Дело дошло до того, что министр иностранных дел отказался от награды в пользу г-на де Ваттвиля, майора швейцарского полка Эрнеста.

Следовало сначала найти уязвимое место в этой броне, а уж потом попытаться разбить короля и королеву.

Вдруг город облетел слух, что над бывшей Военной Школой развевается белый флаг; что флаг этот, который словно нарочно кто-то беспрестанно водружал, был получен из рук самого короля. Это напоминало черную кокарду 5 — 6 октября.

Зная контрреволюционные выходки короля и королевы, парижане удивлялись, что не видят белого знамени над Тюильрийским дворцом; все были готовы к тому, что в одно прекрасное утро оно появится еще над каким-нибудь зданием.

Прослышав о знамени, народ бросился к казарме.

Офицеры хотели было воспротивиться, но солдаты их не поддержали.

В Военной школе был найден белый флаг величиной с ладонь, воткнутый в пирог, который прислал дофин.

Однако помимо этой ничего не значившей тряпицы были обнаружены в большом количестве гимны во славу короля, оскорбительные песенки о Собрании, а также тысячи контрреволюционных листовок.

В это время Базир выступает с докладом в Собрании: королевская охрана разразилась радостными криками, узнав о поражении под Турне и Кьевреном; она выразила надежду, что через три дня будет взят Валансьен, а через две недели Париж окажется в руках иноземных войск.

Более того, один шевалье из этой охраны, честный француз по имени Иоахим Мюрат, полагавший, что поступил на службу в настоящую конституционную гвардию, как следовало из ее названия, подает в отставку; его собирались подкупить и отправить в Кобленц.

Эта гвардия — страшное оружие в руках королевской власти: ведь по приказу короля она может выступить против Собрания, окружить Манеж, арестовать представителей народа или перестрелять их всех до единого.
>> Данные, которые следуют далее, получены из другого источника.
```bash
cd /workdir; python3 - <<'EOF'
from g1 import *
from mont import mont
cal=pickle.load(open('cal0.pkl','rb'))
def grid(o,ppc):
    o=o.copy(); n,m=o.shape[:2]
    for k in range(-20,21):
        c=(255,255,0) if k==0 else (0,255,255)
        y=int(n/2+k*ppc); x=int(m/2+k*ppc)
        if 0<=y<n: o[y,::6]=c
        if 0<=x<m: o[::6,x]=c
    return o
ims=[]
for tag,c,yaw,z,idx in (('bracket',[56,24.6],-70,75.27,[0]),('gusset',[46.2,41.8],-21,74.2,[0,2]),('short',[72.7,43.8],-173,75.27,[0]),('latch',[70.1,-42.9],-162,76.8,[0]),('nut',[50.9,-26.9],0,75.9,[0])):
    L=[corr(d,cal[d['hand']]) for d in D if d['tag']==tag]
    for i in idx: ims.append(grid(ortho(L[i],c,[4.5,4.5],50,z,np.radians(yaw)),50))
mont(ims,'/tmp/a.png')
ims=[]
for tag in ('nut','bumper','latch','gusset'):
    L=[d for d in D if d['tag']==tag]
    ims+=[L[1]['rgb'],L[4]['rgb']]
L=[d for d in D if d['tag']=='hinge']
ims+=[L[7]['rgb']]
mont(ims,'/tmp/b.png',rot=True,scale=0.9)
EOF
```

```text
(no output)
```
Или и того лучше: она может взять короля, выйти с ним из Парижа, проводить его к границе и устроить второй Вареннский побег, на сей раз успешный!

Вот почему 22 мая, то есть три недели спустя после двойного поражения при Турне и Кьеврене, Петион, новый мэр Парижа, получивший это назначение благодаря влиянию королевы, тот самый, что привез королеву из Варенна в которому теперь она оказывает покровительство из ненависти к тому, кто позволил ей убежать, этот самый Петион обратился с письмом к командующему Национальной гвардией, в котором открыто выразил свои опасения по поводу возможного отъезда короля и посоветовал установить наблюдение, не спускать глаз и усилить патрулирование окрестностей…

За кем установить наблюдение? С кого не спускать глаз? Об этом Петион не говорит ничего.

Зачем усилить патрулирование окрестностей? То же молчание.

Да и зачем называть в письме Тюильрийский дворец я короля?

За кем обычно устанавливают наблюдение? За врагом!

Вокруг чего усиливают патрулирование? Вокруг вражеского лагеря!

Где находится вражеский лагерь? В Тюнльрийском дворце.

Кто враг? Король.

Таким образом, основной вопрос поставлен.

Петион, адвокатишка из Шартра, сын прокурора, задает его потомку Людовика Святого, потомку Людовика XIV, королю Французскому!